Любомирские занимали большую трехкомнатную квартиру на седьмом этаже в доме на одной из Тверских-Ямских улиц. Это была уже не та демократичная двушка на ВДНХ, которую они снимали много лет назад, в начале своей совместной жизни, и где нами были выпиты литры чая и водки. Это была буржуазная квартира с полами, покрытыми хорошим дубовым паркетом, с вычурными бронзовыми кранами в ванной и дорогой встроенной техникой на просторной хайтечной кухне…
Народу в квартире собралось много. Я вспомнил, как Марина сказала мне по телефону, что будут только «наши». Теперь я увидел, что мы с ней понимали это слово немного по-разному. Люди стояли и сидели повсюду – в коридоре, в гостиной, в кабинете и даже в спальне. Был не только ближний круг, но и весьма «дальний». Я различил в толпе пару депутатов Госдумы, одного министра, руководившего не слишком важным министерством, трех-четырех дипломатов. Миша Буткевич, возглавивший после Любомирского «Проект», разговаривал с каким-то раввином. Я налил себе полстакана виски и поклялся не напиваться, но уже скоро понял, что сделать это будет нелегко. Я знал гостей через одного, и всякий норовил остановить меня и помянуть Вячеслава Сергеевича. Многие, как я и ожидал, уже хорошо приложились. Сначала я нос к носу столкнулся с Сашей Калининым с Первого канала…
– О, старик, привет! Как ты?..
– Да, нормально.

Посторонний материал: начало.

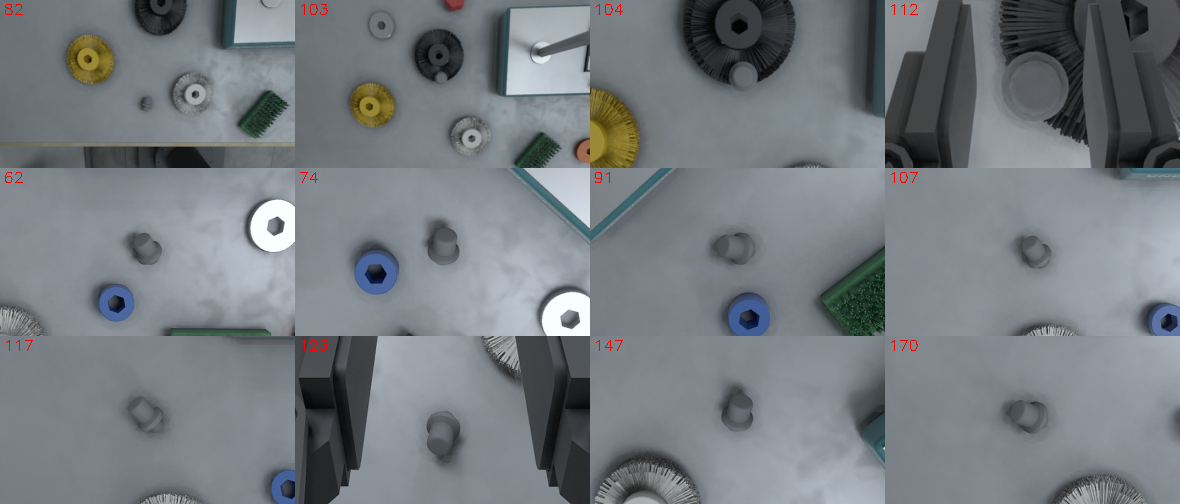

А ты как в своем говноящике?..
– Да настоебало все, ты не представляешь как…
– А че не бросишь?..
– А деньги, старик? А ипотека?..
– Вот за что люблю тебя, Сан Саныч, так это за то, что не врешь, – гоняешь говно по трубам за деньги!..
– Натурально…
– Как дети?..
– Тина в магистратуре в Лондоне…
– Тина – это твоя старшая?..
– Ну да!..
– А младшая Вика, правильно?..
– Правильно, еще в школе учится…
– Ну, держись, Саныч, не помирай, тебе вон девок твоих еще тянуть…
– Это точно! Ну, давай за Славу! Хороший был мужик…
– Давай. Хороший…
Не успел я отойти от Калинина, как кто-то схватил меня сзади за рукав. Я обернулся и увидел своего старого знакомого – фотографа Виталика Неумержицкого…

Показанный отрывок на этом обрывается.